Я же не эмигрант, я там работаю. Меня галереи пригласили на работу после того, как прошли мои персональные выставки в музеях Америки и Европы. Впервые в жизни мне представилась возможность зарабатывать на жизнь не книжными иллюстрациями, которыми я зарабатывал в России в течение тридцати лет, а своим прямым делом - писанием картин. К эмиграции это не имеет никакого отношения.

Т.В.: Как складываются отношения между русскими художниками в эмиграции?

Э.Б.: Когда я приехал в Париж и Нью-Йорк, то очень много слышал о тех войнах, которые были в эмиграции за несколько лет до моего приезда. Я приехал в самом конце 80-х , и все войны к тому времени уже прошли. Отношения были вполне нормальные между художниками, во всяком случае я не видел каких-то военных действий. В Москве тоже ведь не все друг с другом поддерживают отношения. У каждого есть какой-то свой круг.

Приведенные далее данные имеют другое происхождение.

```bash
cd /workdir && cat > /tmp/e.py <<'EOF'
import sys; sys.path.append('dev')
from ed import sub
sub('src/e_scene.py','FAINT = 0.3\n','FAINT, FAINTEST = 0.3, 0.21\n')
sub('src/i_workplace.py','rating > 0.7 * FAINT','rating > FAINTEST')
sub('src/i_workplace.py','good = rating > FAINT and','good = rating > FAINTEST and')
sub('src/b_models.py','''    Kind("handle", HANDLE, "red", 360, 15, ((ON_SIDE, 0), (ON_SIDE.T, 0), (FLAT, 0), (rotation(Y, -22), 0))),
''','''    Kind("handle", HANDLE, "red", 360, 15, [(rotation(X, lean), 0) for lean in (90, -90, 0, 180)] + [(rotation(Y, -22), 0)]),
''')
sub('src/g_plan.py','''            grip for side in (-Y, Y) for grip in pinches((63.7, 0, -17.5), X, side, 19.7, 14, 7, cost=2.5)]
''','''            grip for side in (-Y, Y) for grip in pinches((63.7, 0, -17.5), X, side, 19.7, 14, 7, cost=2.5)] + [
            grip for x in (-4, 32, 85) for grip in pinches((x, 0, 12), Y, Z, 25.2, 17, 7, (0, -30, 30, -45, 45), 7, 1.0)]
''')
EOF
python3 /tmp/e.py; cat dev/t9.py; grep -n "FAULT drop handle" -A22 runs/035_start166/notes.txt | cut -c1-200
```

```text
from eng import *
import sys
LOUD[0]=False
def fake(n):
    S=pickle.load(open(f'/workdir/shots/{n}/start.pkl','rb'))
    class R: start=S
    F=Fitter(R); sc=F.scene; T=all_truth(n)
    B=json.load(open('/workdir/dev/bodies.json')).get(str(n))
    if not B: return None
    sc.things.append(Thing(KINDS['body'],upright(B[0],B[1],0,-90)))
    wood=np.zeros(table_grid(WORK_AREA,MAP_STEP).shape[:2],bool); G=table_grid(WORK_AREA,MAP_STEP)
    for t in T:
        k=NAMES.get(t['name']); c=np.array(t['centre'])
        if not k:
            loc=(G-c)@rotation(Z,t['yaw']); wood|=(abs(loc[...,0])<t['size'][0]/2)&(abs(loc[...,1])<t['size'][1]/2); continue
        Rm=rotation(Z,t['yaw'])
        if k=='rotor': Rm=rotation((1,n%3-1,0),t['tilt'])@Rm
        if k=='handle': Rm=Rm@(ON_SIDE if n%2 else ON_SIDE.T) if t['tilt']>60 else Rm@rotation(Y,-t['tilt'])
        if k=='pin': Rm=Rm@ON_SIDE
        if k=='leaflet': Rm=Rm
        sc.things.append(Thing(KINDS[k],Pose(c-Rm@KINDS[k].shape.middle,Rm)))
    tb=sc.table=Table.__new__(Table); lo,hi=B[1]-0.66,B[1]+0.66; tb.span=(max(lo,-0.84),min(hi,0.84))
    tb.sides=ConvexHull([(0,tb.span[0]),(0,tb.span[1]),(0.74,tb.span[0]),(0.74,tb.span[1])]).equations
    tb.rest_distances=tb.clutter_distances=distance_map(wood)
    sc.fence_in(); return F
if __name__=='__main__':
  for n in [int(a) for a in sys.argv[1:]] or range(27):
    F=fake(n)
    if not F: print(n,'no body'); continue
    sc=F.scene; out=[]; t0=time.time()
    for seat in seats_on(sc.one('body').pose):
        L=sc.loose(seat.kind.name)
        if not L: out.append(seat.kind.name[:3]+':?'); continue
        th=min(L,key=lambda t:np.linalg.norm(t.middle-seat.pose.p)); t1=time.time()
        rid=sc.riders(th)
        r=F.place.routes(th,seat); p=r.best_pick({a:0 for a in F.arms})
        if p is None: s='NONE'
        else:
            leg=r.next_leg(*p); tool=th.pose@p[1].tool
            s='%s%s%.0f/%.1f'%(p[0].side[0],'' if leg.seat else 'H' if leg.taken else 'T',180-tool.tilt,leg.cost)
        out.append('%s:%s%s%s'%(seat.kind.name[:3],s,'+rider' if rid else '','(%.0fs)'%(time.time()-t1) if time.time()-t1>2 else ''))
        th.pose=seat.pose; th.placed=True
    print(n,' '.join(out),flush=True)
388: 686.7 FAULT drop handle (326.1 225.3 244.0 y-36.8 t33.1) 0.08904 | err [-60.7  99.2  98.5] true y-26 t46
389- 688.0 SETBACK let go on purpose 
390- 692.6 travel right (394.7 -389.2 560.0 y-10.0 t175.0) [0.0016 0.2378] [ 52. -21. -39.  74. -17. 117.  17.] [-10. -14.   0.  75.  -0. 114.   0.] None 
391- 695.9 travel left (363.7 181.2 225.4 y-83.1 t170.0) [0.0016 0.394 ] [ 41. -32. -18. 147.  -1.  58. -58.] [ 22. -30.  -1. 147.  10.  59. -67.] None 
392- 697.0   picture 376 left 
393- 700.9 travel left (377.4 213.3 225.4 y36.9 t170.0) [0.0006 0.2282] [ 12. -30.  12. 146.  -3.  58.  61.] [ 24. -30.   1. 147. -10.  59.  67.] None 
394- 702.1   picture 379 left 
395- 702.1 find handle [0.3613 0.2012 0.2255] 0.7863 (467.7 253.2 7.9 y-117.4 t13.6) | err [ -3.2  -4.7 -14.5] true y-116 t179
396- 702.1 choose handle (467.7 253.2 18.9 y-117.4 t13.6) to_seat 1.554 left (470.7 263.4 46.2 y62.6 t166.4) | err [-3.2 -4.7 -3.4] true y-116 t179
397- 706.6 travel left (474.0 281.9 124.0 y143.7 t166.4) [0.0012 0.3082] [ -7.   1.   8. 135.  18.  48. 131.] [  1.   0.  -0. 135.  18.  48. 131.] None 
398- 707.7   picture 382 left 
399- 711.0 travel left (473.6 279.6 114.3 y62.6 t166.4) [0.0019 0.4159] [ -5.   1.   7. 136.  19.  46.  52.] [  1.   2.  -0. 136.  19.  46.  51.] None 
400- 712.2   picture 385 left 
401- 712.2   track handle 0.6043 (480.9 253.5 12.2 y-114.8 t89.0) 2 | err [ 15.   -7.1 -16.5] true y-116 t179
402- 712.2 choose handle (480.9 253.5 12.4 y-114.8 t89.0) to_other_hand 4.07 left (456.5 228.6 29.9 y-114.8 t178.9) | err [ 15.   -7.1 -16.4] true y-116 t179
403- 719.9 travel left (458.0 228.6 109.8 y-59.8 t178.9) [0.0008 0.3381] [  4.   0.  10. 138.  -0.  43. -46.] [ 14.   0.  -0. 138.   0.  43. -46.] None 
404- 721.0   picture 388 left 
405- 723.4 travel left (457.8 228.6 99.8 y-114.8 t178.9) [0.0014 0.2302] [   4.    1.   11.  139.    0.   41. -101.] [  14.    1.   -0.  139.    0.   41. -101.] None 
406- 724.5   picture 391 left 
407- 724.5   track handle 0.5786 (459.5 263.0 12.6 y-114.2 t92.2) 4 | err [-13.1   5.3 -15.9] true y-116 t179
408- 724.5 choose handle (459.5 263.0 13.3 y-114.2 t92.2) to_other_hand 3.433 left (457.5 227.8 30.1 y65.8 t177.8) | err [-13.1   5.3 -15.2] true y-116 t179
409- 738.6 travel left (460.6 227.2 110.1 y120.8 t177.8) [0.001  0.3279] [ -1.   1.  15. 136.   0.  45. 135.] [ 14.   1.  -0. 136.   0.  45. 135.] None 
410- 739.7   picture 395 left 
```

А если вернуться к вопросу о том, почему многие художники стали работать хуже, чем раньше, то это не обязательно из-за того, что они уехали. В каждом конкретном случае есть своя причина. Некоторые художники с возрастом теряют творческий потенциал, энергию. Или их время ушло. Ушло время, и все. Ну что поделаешь. Это не зависит от художника, это от природы дано. Спасибо за то, что они сумели сделать раньше.

Т.В.: Какой Вы видите современную культурную ситуацию в России? Каковы перспективы ее развития здесь?

Э.Б.: Должен сознаться, что я совершенно не вижу здешней ситуации, потому что приезжаю на месяц раз в году, причем летом, когда галереи закрыты и в городе вообще никого нет. И я действительно не представляю, что за культурная ситуация здесь.

Что касается культурной ситуации на Западе, особенно в связи с разговорами о кризисе, то также не представляю совершенно, чем этот кризис может разрешиться. Я разделяю мнение о том, что он есть. Чем он характеризуется? Мне кажется, что показателем этого кризиса является то, что сейчас искусство отрезано от зрителя. Неправда, что искусство никому не нужно. Вот, например, выставка Матисса в Центре Помпиду в Париже: очередь стояла до Севастопольского бульвара (это несколько раз вокруг Пушкинского музея). Людям искусство нужно, но вот только не всякое. На Бекона ходили, а на Бойса - нет. Искусство без зрителя. Но получается интересная вещь: зритель как бы и не нужен. Он не нужен музеям, потому что выставки заранее оплачены, и музей заинтересован не в количестве посетителей, а в престижности выставки. Для этого ему надо выставлять лучших художников, а их определяют критики и кураторы. Возникает парадоксальная ситуация: выставка может считаться успешной, даже если за два месяца ее посетило десять человек, и, наоборот, может считаться провальной, хотя на нее очереди стоят. Галеристам тоже не нужны зрители. Как сказал один галерист: "Зачем зрители, они только пол натопчут". И в самом деле, картины продаются по телефону, по факсу; у каждого галериста есть свой круг покупателей, которые доверяют ему как эксперту. Да и художник не заинтересован в том, чтобы его картину купил какой-то случайный человек с улицы. Ему нужно, чтобы его картины попали в хорошую коллекцию, где они будут храниться в хороших условиях в окружении других хороших картин. И тут не поймешь, кто прав, кто виноват, но ситуация явно ненормальная.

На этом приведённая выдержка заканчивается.